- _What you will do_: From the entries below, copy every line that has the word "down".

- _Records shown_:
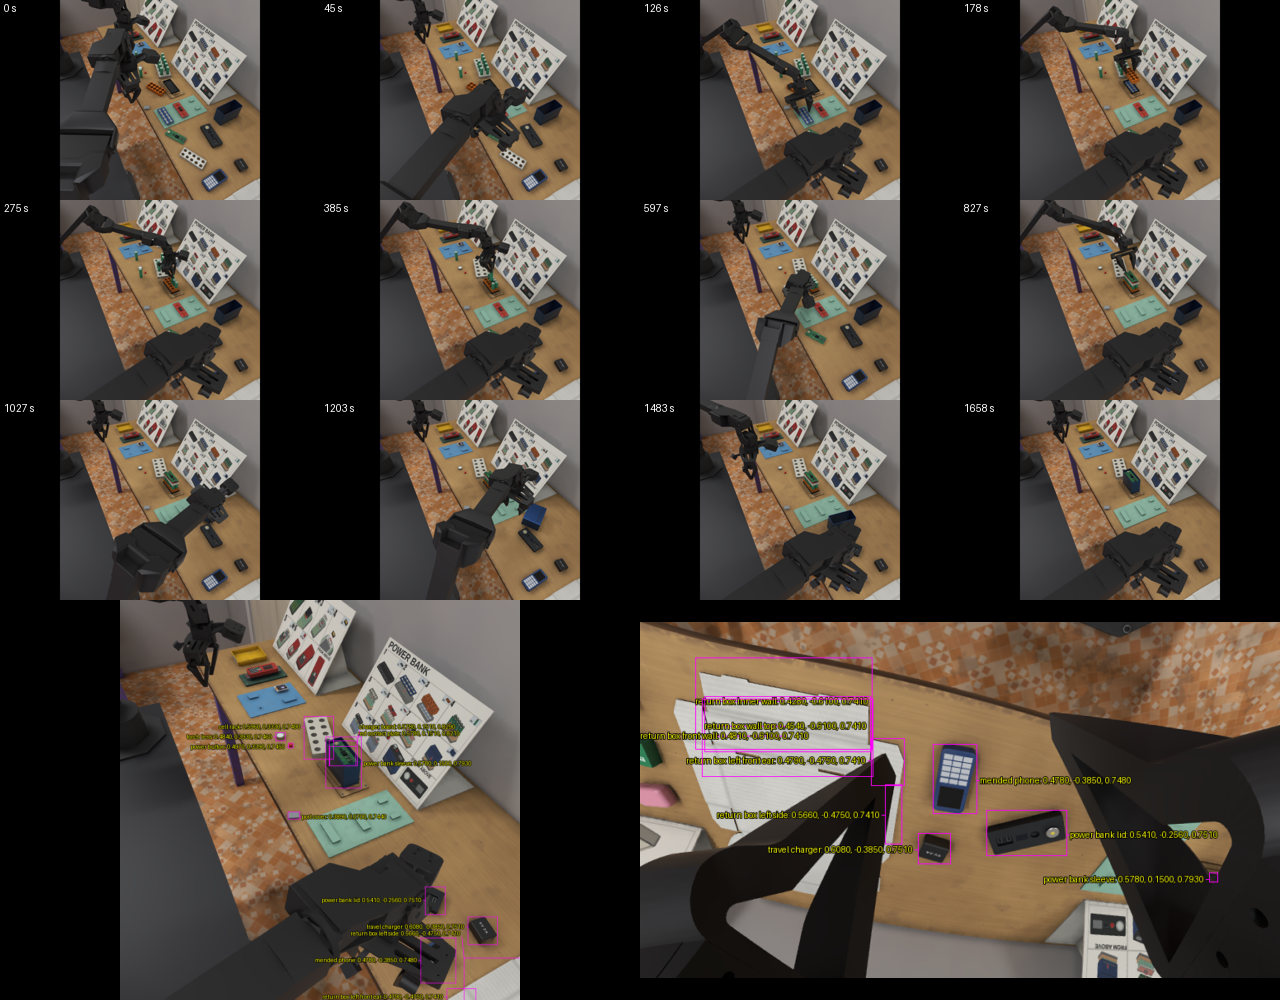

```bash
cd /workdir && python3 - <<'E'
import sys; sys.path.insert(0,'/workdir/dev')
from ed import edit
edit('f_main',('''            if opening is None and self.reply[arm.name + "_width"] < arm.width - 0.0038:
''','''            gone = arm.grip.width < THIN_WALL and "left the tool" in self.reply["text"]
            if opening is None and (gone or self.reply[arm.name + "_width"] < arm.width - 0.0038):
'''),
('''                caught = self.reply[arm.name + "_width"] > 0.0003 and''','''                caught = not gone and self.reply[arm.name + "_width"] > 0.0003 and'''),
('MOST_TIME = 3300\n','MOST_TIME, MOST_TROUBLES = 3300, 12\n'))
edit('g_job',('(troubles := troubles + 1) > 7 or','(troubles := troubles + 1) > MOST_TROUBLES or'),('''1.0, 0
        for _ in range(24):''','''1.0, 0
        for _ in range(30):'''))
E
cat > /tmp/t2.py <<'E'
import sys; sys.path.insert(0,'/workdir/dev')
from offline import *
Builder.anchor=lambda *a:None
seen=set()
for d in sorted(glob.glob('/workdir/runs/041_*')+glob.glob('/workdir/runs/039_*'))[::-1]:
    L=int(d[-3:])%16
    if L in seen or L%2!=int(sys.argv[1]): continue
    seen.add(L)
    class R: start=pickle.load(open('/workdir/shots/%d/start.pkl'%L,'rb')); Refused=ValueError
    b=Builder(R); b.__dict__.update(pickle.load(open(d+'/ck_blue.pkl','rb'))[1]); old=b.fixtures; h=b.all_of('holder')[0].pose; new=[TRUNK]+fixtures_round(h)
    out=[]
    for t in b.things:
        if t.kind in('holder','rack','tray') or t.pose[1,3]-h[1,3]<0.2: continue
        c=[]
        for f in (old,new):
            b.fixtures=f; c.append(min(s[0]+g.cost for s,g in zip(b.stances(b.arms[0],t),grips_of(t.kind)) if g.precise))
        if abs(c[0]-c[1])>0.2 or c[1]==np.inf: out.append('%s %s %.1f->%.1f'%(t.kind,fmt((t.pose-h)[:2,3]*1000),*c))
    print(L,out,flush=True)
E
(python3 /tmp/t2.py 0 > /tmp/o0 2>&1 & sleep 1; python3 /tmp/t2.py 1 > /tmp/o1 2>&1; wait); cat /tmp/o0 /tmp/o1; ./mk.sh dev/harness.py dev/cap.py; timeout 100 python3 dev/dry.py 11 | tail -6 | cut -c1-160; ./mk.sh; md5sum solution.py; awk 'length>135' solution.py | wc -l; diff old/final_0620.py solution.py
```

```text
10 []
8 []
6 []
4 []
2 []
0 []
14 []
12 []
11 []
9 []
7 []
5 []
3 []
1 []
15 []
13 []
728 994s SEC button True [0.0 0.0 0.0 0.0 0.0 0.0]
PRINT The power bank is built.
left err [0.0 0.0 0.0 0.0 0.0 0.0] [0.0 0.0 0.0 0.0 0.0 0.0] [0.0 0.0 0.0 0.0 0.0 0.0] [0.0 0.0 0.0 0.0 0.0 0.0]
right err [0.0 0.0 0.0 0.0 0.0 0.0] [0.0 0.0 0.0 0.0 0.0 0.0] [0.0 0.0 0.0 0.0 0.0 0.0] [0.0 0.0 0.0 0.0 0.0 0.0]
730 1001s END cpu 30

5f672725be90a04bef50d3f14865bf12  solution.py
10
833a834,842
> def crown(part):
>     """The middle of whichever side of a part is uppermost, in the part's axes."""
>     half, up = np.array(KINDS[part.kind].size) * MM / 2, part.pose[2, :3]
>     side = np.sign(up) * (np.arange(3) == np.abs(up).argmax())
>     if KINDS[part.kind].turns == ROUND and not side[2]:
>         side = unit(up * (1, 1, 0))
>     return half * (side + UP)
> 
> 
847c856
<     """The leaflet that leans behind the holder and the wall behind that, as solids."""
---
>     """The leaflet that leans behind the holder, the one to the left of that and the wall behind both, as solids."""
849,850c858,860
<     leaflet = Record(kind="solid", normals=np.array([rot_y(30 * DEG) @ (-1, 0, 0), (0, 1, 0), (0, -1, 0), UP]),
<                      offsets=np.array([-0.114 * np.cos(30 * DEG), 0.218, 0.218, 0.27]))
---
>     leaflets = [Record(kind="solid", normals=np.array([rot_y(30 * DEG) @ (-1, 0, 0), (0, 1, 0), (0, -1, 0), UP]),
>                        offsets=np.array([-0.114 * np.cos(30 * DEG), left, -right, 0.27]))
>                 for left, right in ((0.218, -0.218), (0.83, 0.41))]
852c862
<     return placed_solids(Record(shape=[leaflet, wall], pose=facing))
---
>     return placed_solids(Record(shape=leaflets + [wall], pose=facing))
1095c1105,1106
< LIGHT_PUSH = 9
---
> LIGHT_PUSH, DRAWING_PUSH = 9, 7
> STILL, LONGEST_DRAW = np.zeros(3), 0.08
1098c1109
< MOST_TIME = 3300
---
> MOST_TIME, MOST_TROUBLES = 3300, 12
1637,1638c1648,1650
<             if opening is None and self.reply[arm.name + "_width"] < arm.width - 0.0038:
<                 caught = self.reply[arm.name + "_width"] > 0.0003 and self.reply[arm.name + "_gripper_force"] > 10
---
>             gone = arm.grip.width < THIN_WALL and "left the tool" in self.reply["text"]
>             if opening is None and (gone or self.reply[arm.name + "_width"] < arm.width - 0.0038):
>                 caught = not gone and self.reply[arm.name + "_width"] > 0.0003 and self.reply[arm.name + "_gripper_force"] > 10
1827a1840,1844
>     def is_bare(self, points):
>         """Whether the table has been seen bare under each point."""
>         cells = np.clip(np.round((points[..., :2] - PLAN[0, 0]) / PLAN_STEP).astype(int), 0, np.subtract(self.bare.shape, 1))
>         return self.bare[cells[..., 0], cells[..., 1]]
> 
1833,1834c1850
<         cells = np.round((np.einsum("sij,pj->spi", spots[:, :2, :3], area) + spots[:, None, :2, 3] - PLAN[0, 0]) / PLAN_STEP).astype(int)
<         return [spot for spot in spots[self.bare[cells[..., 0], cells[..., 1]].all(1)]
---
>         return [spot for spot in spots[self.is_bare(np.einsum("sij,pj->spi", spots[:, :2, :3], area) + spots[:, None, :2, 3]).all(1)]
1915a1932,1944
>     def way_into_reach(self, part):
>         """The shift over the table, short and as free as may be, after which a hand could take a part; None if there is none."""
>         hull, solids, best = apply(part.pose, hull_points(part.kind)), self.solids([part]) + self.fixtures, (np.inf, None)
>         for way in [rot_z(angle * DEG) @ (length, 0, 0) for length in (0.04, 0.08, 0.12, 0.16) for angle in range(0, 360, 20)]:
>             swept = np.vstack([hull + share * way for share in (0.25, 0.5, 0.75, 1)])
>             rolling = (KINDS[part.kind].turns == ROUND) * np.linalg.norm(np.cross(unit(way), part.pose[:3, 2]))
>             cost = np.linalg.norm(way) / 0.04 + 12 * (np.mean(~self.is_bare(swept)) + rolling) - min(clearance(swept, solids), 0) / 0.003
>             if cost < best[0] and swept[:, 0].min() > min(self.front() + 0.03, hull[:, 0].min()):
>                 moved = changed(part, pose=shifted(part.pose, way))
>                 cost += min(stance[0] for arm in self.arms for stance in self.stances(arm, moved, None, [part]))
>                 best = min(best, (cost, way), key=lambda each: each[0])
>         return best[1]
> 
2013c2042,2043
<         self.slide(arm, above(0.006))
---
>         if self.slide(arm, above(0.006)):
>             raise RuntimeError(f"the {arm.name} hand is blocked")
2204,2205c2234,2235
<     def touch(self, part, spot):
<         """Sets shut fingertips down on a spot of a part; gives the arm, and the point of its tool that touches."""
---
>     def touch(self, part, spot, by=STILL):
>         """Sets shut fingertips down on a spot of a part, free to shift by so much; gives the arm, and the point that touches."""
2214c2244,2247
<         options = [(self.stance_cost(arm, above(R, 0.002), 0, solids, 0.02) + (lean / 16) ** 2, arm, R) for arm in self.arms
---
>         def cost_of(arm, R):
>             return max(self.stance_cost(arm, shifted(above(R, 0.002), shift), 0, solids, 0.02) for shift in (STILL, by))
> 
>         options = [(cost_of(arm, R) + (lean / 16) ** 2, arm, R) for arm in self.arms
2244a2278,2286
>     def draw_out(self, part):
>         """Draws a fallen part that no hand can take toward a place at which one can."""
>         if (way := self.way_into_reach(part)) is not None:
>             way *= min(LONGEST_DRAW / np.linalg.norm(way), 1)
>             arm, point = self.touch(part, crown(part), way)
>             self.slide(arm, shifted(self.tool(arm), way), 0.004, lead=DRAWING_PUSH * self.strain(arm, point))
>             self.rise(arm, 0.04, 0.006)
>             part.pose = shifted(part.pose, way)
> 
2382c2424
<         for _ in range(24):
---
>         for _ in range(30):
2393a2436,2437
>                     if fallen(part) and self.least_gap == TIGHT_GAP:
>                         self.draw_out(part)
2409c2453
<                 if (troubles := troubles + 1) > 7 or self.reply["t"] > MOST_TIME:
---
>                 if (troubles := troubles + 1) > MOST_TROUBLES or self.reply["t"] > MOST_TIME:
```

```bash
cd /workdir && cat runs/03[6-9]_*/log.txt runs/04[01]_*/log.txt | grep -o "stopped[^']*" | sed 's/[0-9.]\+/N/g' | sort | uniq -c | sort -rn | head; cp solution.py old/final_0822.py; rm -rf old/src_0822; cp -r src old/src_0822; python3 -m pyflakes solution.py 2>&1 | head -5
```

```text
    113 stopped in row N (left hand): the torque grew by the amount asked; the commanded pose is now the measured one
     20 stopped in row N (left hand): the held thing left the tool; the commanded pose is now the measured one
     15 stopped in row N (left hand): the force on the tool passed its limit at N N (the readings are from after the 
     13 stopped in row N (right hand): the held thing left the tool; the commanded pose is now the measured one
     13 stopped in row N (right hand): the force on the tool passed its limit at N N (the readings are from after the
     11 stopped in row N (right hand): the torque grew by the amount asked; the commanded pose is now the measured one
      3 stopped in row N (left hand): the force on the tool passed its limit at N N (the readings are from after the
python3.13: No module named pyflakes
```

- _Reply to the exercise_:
<         """Sets shut fingertips down on a spot of a part; gives the arm, and the point of its tool that touches."""
>         """Sets shut fingertips down on a spot of a part, free to shift by so much; gives the arm, and the point that touches."""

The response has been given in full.